Shogunrésiste activement à la tentation de créer des personnages qui méritent d’être soutenus ou méprisés. Ce qui se rapproche le plus d'un « bon » personnage est Toranaga, mais il est clair qu'il est vraiment un « homme d'entreprise », politiquement parlant : plus intéressé à protéger sa famille et à survivre au sein d'un système corrompu qu'à le reconstruire, prêt à sacrifiez ses subordonnés et même leurs familles comme des pions sur un échiquier si cela le rapproche de ses objectifs. Tout le monde n’est ni un héros ni un méchant, mais une personne définie par ses conditionnements, ses appétits et ses névroses. Blackthorne attire également la sympathie du spectateur d'une manière ou d'une autre : il peut être une personne instinctivement décente, voire héroïque, mais son défaut est fanfaron. Il rayonne de droit même lorsqu'il est enchaîné, et c'est un xénophobe déclaré, tout comme presque tout le monde dans l'histoire.

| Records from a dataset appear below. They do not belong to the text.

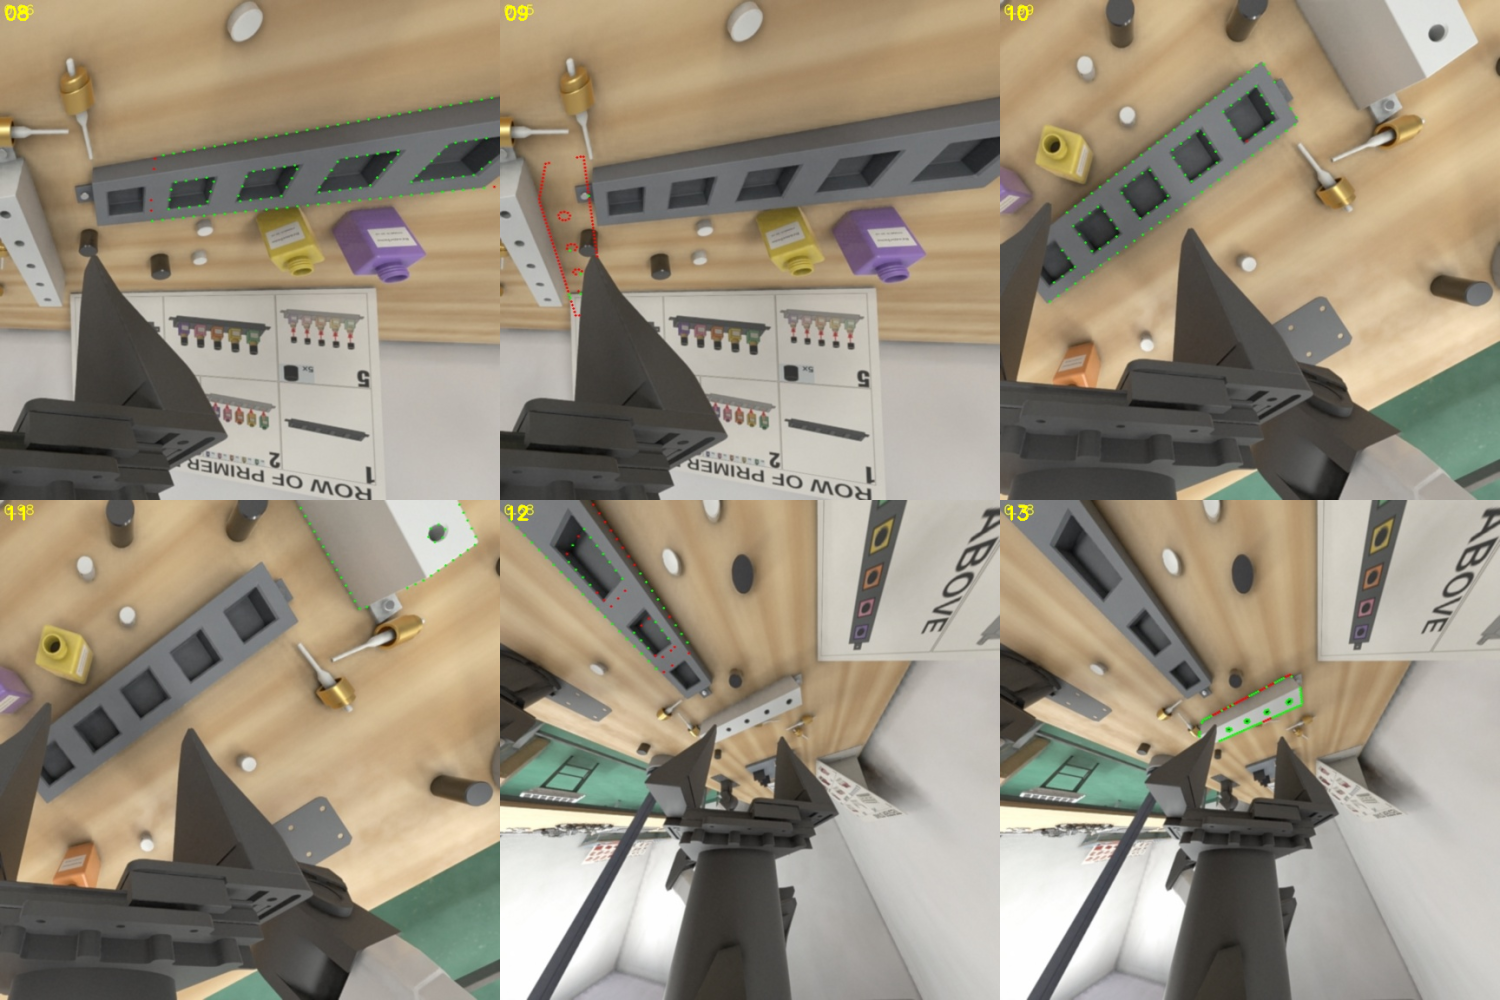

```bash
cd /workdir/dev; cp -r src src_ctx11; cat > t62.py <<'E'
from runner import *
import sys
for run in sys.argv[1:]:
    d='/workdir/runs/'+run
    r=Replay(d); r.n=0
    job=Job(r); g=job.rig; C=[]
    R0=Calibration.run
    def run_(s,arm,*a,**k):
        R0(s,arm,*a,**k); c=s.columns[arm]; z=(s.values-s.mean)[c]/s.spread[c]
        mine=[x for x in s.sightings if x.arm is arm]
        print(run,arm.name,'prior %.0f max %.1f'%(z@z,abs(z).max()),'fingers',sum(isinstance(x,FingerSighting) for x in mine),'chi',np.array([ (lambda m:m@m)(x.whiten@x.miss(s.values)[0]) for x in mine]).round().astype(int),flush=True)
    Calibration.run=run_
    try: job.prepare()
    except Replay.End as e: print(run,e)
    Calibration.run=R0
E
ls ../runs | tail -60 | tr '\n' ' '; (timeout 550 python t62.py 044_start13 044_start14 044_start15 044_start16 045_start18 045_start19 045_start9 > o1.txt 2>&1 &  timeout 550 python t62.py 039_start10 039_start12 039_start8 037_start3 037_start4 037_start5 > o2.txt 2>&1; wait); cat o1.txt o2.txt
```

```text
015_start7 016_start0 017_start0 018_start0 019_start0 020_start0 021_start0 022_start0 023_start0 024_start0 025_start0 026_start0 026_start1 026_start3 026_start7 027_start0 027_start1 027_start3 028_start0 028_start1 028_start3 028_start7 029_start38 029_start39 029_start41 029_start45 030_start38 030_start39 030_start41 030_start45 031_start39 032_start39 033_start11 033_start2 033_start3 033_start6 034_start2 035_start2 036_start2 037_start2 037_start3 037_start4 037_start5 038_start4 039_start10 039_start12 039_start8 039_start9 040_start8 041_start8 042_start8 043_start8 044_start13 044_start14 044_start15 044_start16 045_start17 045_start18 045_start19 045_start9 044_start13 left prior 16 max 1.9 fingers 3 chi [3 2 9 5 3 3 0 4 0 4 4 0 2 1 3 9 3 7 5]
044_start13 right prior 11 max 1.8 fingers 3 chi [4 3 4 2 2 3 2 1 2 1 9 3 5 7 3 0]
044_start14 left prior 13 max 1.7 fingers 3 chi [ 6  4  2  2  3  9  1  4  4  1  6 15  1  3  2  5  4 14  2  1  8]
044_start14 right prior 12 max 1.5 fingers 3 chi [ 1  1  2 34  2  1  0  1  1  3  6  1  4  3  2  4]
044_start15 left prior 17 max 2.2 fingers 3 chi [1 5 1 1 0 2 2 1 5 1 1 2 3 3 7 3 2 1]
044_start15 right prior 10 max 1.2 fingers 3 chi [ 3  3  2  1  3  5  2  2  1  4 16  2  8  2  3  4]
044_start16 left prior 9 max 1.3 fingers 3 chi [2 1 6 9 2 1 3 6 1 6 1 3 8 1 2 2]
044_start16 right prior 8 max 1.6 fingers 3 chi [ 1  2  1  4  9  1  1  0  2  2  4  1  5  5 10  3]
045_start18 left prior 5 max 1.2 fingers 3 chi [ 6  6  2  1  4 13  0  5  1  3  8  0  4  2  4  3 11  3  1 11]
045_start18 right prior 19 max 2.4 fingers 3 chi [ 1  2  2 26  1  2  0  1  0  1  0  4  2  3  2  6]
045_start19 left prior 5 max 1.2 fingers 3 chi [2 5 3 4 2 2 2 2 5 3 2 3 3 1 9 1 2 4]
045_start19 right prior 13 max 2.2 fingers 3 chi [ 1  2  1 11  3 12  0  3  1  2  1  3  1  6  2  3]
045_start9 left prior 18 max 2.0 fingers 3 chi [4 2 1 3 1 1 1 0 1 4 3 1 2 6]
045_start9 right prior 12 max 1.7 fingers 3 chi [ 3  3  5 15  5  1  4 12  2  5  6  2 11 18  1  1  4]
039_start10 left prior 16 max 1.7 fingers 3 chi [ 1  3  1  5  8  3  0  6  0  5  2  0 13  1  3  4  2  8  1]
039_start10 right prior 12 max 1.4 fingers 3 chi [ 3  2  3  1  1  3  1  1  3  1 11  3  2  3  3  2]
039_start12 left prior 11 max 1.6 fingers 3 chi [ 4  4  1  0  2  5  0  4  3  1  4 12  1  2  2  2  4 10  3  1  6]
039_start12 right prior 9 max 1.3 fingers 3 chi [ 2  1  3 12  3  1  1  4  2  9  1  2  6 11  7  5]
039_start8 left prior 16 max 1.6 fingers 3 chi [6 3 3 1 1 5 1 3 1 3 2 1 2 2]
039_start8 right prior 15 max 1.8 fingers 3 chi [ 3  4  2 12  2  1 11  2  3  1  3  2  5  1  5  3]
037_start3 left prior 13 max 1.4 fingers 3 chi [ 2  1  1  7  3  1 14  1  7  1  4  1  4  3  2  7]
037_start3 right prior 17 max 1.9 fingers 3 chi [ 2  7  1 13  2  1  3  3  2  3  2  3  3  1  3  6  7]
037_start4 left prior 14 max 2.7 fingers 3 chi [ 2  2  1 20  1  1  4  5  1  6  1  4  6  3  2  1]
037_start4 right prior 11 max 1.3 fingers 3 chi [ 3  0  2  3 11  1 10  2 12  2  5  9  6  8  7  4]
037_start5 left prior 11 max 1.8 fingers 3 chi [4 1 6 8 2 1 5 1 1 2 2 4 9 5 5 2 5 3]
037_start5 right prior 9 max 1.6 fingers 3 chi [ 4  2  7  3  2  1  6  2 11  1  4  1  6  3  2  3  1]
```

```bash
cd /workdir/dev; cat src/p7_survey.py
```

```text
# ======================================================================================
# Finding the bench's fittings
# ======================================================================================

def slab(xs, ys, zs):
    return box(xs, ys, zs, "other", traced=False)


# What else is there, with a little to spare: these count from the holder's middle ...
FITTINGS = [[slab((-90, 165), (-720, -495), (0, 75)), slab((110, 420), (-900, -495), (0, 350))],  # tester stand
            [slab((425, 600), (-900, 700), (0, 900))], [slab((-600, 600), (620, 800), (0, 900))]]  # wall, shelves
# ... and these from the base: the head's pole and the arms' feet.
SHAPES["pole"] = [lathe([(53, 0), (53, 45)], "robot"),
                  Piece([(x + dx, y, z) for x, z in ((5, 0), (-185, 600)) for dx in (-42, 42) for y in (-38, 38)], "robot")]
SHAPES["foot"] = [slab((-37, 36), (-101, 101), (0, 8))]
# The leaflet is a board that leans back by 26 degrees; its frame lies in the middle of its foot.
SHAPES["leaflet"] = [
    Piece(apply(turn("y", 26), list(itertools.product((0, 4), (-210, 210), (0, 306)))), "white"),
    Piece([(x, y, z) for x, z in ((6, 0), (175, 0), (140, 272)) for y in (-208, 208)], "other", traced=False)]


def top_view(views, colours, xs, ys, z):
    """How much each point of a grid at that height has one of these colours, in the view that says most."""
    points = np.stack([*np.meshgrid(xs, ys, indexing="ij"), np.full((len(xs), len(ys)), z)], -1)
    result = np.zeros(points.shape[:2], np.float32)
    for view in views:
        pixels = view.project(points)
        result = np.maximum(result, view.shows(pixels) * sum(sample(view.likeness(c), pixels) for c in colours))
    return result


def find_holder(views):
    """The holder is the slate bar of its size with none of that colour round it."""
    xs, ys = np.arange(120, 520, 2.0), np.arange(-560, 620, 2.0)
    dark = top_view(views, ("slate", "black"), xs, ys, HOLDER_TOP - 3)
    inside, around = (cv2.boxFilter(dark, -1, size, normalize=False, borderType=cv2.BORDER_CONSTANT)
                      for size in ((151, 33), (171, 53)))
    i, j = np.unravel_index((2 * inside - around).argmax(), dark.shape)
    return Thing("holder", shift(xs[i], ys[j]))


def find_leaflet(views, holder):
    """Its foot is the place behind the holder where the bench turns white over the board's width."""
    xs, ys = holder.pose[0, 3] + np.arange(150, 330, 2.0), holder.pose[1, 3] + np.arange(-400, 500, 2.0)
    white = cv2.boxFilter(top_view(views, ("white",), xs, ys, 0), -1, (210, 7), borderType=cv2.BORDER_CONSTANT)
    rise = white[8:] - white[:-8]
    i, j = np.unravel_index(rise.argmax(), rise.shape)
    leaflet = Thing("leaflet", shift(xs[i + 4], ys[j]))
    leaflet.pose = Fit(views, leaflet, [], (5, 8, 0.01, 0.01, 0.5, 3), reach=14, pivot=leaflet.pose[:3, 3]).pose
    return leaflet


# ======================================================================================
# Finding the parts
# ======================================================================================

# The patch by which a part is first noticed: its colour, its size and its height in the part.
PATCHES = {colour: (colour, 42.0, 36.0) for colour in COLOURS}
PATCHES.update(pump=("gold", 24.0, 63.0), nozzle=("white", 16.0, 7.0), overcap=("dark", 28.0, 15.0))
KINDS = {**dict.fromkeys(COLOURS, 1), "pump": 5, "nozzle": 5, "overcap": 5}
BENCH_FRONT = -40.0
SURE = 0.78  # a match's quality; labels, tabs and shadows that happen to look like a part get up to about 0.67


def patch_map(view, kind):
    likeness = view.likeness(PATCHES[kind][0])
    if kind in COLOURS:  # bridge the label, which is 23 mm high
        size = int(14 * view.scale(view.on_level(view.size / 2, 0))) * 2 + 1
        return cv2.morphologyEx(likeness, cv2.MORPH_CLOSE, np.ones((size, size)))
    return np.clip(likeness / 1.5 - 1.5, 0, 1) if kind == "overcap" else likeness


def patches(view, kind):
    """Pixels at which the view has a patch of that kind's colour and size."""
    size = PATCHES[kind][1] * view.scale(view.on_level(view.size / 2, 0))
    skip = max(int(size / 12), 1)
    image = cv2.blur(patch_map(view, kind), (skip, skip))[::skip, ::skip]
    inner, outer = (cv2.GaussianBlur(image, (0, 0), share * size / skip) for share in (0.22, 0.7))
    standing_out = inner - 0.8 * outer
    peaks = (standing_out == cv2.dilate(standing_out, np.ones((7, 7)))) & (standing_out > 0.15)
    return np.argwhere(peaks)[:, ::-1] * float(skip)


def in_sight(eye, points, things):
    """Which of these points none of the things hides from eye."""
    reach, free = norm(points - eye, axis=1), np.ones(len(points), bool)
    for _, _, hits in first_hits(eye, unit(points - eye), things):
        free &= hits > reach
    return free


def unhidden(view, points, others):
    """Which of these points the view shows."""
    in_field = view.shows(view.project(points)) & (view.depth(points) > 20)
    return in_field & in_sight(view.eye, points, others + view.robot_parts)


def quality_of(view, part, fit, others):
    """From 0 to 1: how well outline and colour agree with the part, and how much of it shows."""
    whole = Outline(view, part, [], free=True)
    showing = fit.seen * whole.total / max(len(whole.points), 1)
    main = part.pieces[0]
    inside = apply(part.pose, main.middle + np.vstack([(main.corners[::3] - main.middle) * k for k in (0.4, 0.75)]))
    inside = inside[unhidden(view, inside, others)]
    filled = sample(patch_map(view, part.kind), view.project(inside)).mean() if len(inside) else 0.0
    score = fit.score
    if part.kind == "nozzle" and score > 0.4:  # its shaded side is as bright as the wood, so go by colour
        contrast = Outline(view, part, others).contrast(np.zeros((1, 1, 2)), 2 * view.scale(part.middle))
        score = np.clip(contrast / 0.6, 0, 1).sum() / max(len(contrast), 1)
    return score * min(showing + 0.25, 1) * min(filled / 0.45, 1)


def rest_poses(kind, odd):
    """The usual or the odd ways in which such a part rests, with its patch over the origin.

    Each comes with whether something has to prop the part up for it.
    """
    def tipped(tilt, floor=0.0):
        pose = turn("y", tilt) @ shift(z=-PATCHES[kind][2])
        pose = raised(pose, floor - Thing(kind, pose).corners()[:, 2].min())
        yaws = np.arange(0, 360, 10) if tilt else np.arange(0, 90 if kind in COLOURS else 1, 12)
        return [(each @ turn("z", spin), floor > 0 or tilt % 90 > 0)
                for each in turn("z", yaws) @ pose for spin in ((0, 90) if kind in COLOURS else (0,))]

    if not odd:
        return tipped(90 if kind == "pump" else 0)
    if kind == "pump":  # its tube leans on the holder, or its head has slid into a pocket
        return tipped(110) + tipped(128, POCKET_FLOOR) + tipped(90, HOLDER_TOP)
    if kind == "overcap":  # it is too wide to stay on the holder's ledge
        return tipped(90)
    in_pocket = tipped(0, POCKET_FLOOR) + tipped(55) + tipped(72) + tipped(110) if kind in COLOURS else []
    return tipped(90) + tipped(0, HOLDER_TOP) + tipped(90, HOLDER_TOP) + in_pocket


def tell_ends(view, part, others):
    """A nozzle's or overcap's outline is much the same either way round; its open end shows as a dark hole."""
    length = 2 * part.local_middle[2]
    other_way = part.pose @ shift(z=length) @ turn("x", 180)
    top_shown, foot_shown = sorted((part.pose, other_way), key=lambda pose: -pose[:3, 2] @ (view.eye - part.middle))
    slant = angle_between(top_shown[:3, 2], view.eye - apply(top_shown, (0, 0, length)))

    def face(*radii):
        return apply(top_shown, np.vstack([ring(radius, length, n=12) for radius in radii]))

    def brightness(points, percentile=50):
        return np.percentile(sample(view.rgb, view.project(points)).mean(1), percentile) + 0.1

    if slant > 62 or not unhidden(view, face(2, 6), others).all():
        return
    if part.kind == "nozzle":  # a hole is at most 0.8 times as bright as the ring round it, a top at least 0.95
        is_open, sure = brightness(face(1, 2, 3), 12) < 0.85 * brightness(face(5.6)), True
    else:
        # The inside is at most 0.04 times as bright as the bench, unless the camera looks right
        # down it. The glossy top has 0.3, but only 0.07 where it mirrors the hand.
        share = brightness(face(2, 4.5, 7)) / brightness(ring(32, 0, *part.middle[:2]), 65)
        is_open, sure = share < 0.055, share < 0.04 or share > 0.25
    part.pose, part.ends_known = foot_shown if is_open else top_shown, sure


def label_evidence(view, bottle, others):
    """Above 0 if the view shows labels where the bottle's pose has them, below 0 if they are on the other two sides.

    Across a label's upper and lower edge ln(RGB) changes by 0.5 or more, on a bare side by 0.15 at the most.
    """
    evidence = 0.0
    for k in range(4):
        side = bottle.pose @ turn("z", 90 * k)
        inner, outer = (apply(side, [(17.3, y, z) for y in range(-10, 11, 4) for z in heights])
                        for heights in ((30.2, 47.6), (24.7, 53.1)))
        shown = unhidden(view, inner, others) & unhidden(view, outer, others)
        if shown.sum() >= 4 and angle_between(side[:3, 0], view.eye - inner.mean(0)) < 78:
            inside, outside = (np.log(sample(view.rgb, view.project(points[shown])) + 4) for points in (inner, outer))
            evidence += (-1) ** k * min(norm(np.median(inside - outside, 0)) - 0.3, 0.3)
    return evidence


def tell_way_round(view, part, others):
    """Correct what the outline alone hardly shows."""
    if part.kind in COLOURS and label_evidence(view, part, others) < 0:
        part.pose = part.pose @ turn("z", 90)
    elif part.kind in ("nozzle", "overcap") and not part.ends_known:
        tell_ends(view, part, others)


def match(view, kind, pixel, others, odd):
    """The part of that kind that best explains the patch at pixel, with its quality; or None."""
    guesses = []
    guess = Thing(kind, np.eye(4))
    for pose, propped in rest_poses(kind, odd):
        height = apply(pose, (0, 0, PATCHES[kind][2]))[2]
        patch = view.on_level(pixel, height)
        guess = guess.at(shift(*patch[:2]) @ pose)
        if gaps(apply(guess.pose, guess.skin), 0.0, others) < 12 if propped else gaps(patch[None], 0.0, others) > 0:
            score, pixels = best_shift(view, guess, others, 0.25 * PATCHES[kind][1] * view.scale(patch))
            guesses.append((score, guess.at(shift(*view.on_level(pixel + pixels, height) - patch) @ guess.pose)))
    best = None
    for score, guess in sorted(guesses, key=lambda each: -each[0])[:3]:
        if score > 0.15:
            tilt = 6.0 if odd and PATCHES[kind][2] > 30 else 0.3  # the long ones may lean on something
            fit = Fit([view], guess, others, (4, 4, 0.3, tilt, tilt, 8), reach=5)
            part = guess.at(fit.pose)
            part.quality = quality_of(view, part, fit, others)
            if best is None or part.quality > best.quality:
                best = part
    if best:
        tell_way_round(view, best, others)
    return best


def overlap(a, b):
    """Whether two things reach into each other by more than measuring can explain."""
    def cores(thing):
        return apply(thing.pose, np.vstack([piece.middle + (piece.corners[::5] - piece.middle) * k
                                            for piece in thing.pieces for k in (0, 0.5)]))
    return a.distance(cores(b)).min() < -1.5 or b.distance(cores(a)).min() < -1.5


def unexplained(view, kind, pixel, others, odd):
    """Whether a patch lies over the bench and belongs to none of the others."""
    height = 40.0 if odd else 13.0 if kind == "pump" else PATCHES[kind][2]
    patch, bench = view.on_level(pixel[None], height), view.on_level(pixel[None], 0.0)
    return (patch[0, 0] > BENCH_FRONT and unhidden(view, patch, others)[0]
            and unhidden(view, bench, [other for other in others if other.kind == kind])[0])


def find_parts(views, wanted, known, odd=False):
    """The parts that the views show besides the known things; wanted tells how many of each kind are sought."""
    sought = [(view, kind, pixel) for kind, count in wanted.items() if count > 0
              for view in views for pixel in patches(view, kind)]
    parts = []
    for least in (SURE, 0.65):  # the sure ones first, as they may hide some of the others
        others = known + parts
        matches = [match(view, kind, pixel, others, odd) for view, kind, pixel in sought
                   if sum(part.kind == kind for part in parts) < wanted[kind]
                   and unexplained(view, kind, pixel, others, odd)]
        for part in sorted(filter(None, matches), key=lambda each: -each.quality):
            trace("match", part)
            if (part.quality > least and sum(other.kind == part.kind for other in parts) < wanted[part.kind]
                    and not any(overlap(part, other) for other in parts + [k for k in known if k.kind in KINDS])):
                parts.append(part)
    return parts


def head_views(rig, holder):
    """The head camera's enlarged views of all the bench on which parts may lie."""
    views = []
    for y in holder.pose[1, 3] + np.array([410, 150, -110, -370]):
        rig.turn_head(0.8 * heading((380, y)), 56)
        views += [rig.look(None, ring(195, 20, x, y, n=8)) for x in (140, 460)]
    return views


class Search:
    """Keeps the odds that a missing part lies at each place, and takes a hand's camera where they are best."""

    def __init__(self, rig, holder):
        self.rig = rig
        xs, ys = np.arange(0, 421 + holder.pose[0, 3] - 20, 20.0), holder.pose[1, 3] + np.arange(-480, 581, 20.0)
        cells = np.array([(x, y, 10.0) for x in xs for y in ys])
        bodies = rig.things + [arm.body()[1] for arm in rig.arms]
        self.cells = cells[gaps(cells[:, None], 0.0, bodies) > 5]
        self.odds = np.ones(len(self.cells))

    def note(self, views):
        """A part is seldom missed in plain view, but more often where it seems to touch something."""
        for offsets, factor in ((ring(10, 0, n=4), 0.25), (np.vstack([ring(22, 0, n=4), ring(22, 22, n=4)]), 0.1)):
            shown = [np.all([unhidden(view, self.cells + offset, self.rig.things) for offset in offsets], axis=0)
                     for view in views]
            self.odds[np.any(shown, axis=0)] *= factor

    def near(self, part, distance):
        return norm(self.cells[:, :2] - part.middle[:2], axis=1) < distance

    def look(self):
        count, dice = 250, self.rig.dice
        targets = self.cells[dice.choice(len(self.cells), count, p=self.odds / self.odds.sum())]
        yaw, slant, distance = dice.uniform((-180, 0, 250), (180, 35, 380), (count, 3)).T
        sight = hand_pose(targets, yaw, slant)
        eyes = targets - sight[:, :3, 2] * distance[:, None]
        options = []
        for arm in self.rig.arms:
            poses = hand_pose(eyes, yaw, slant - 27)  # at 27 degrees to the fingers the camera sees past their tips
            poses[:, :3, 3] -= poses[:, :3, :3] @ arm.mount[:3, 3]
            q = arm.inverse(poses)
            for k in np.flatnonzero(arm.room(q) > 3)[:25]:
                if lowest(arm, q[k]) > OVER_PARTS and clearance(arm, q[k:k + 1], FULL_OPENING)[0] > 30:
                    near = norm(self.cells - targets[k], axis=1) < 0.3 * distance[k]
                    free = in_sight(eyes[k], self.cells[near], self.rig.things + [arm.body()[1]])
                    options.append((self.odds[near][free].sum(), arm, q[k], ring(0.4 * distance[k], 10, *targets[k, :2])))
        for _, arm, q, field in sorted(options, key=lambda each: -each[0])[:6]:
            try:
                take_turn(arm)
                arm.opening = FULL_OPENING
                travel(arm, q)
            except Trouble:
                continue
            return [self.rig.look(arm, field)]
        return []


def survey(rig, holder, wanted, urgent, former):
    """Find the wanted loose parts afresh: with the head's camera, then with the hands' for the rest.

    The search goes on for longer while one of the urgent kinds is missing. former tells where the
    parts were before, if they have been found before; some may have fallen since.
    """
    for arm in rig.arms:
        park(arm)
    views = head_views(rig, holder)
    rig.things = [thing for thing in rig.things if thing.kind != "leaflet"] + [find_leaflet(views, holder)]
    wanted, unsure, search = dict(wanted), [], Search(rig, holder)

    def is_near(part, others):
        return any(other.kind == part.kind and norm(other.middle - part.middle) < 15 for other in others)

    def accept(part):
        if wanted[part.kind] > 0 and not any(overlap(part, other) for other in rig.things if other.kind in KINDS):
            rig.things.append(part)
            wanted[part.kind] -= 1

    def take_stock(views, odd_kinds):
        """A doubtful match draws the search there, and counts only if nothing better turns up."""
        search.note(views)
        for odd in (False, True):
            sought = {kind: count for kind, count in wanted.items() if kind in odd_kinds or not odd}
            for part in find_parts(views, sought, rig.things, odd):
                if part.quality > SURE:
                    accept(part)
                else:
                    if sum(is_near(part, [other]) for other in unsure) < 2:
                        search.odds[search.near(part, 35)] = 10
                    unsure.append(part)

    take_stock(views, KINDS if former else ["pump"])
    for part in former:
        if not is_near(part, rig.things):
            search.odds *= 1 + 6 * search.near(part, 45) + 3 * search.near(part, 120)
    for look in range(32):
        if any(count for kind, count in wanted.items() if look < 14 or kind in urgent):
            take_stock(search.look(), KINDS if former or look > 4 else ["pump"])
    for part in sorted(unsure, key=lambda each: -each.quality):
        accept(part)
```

MaisShogunest un drame, et un drame commercial à gros budget en plus, donc il ne peut pas être diffusé.aussisubtil. Chaque fois que les choses semblent sur le point de ralentir au point où des téléspectateurs inconstants peuvent se connecter aux réseaux sociaux pour se plaindre de ne pas comprendre l'intrigue, une volée de flèches enflammées flotte dans les airs ou une porte coulissante éclabousse de sang. . Mais il est tout aussi impressionnant de voir à quelle fréquence les cinéastes vous tiennent en haleine en vous demandant si un personnage va garder la bouche fermée tout en étant insulté ou bouc émissaire pour faire exploser sa pile face à l'impolitesse ou à l'injustice de tout cela, provoquant une attaque juridique ou physique qui pourrait les envoyer en prison ou au fond de l'océan. Est-ce que nous contrôlons nos déplacements ou l’inverse ? C'est la question ici, etShoguna le bon goût de ne jamais y répondre.

Une version précédente de cette histoire indiquait de manière incorrecte le nombre de téléspectateurs de la mini-série de 1980, la profession de la co-créatrice Rachel Kondo et certaines lignes de dialogue.